Nearly two-thirds of former students in Ghana would be prepared to support students at their old school, new research and polling has shown.
Wednesday 10 December – On the United Nations’ (UN) International Human Rights Day, international charity Future First Global, which commissioned the research, is calling on schools and alumni to work together to help young Ghanaians realize their rights to education and to work.
Polling by Ipsos MORI of over 1,000 Ghanaian adults nationwide revealed that around 60 per cent of adults were will to give back to their old school, but that just one per cent had already done so.
In new data released in Ghana today to mark United Nations’ Human Rights Day, Future First Global says the potential benefits to schools and students offered by alumni communities are significant, with former students able to help young Ghanaians realize their rights to education and to work.
The research, conducted with the support of The Open Society Foundations, looked at the potential for public schools to build alumni communities in Ghana, one of six countries examined around the world.
“Our research exposed a strong desire among alumni to go back as role models and mentors, careers advisors and work experience providers for students at their old schools,” said Jake Hayman, author of the report and founder of Future First Global.
Of all the countries polled, Ghanaians demonstrated the greatest generosity toward their old school – with over 5m Ghanaians willing to make a donation, mentor or give a career talk.
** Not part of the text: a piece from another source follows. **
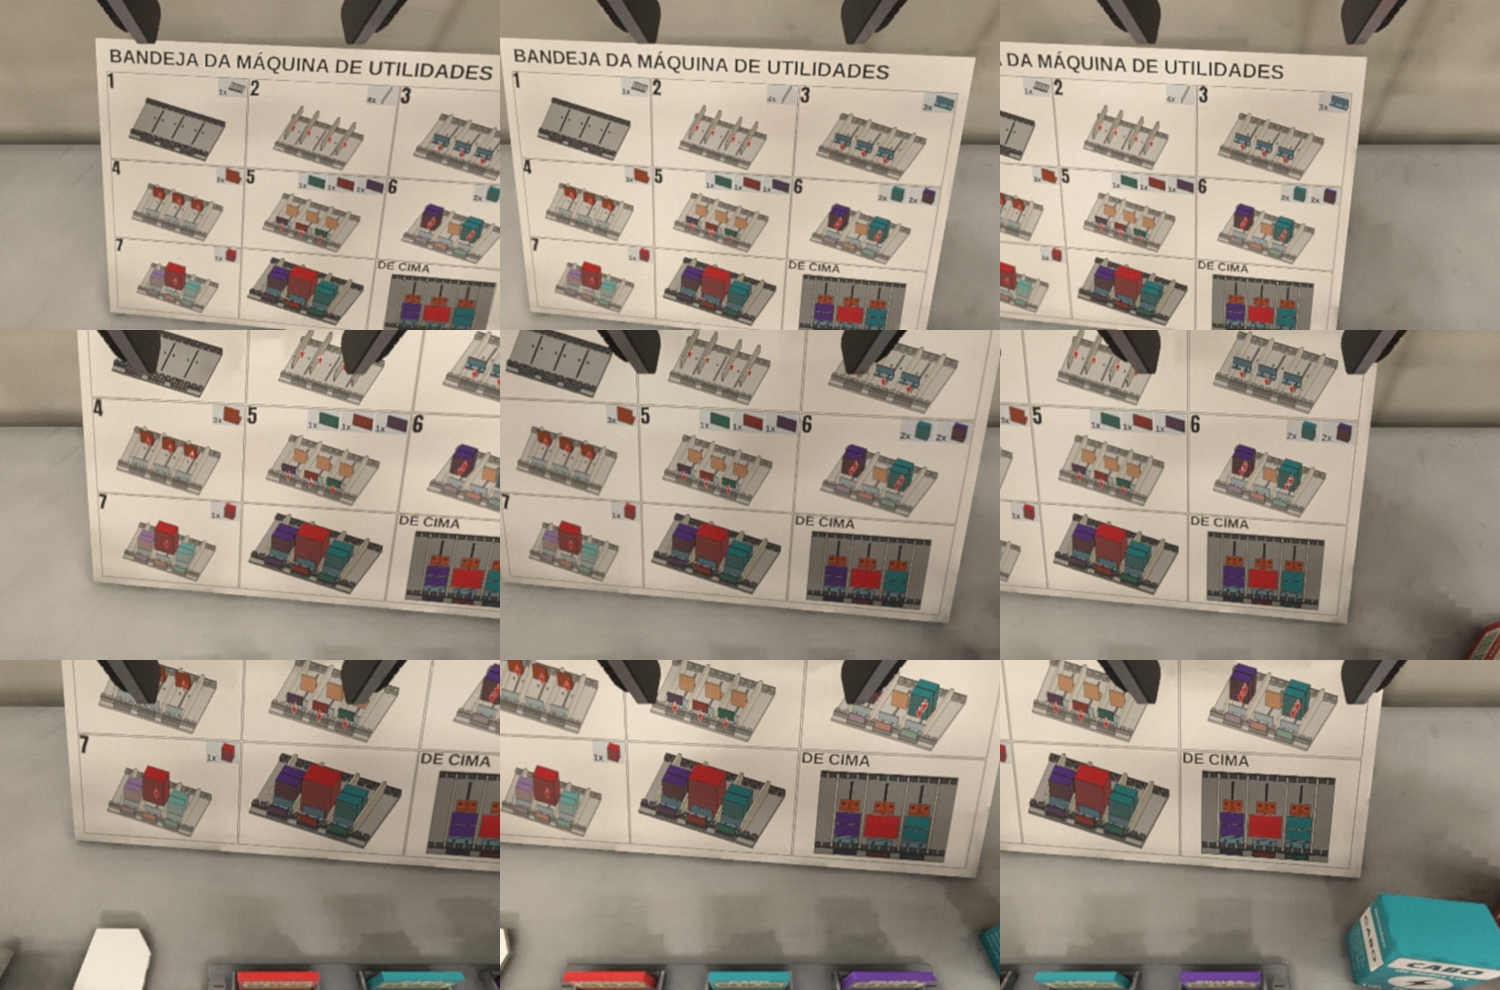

Hayman said: “We found the incredible generosity and volunteerism indicated by the Ghanaian people a sign that this programme could work even better here than any other country worldwide. With young people in Ghana facing a difficult job market and many entering vulnerable employment, tapping into this significant resource should be a priority for schools.”
One student from Accra said as part of the study: “I want to go out there, become someone great and help the school in the future.”
Commenting on the report and potential represented by alumni role models, a representative of the Ministry of Education said: “Farmers in cocoa growing areas might not see the rationale for education, but we need to show them how to be business leaders”
Additional data from the polling and research findings in Ghana are available in the report: Every school a community: the role of alumni in supporting the transition from school to work.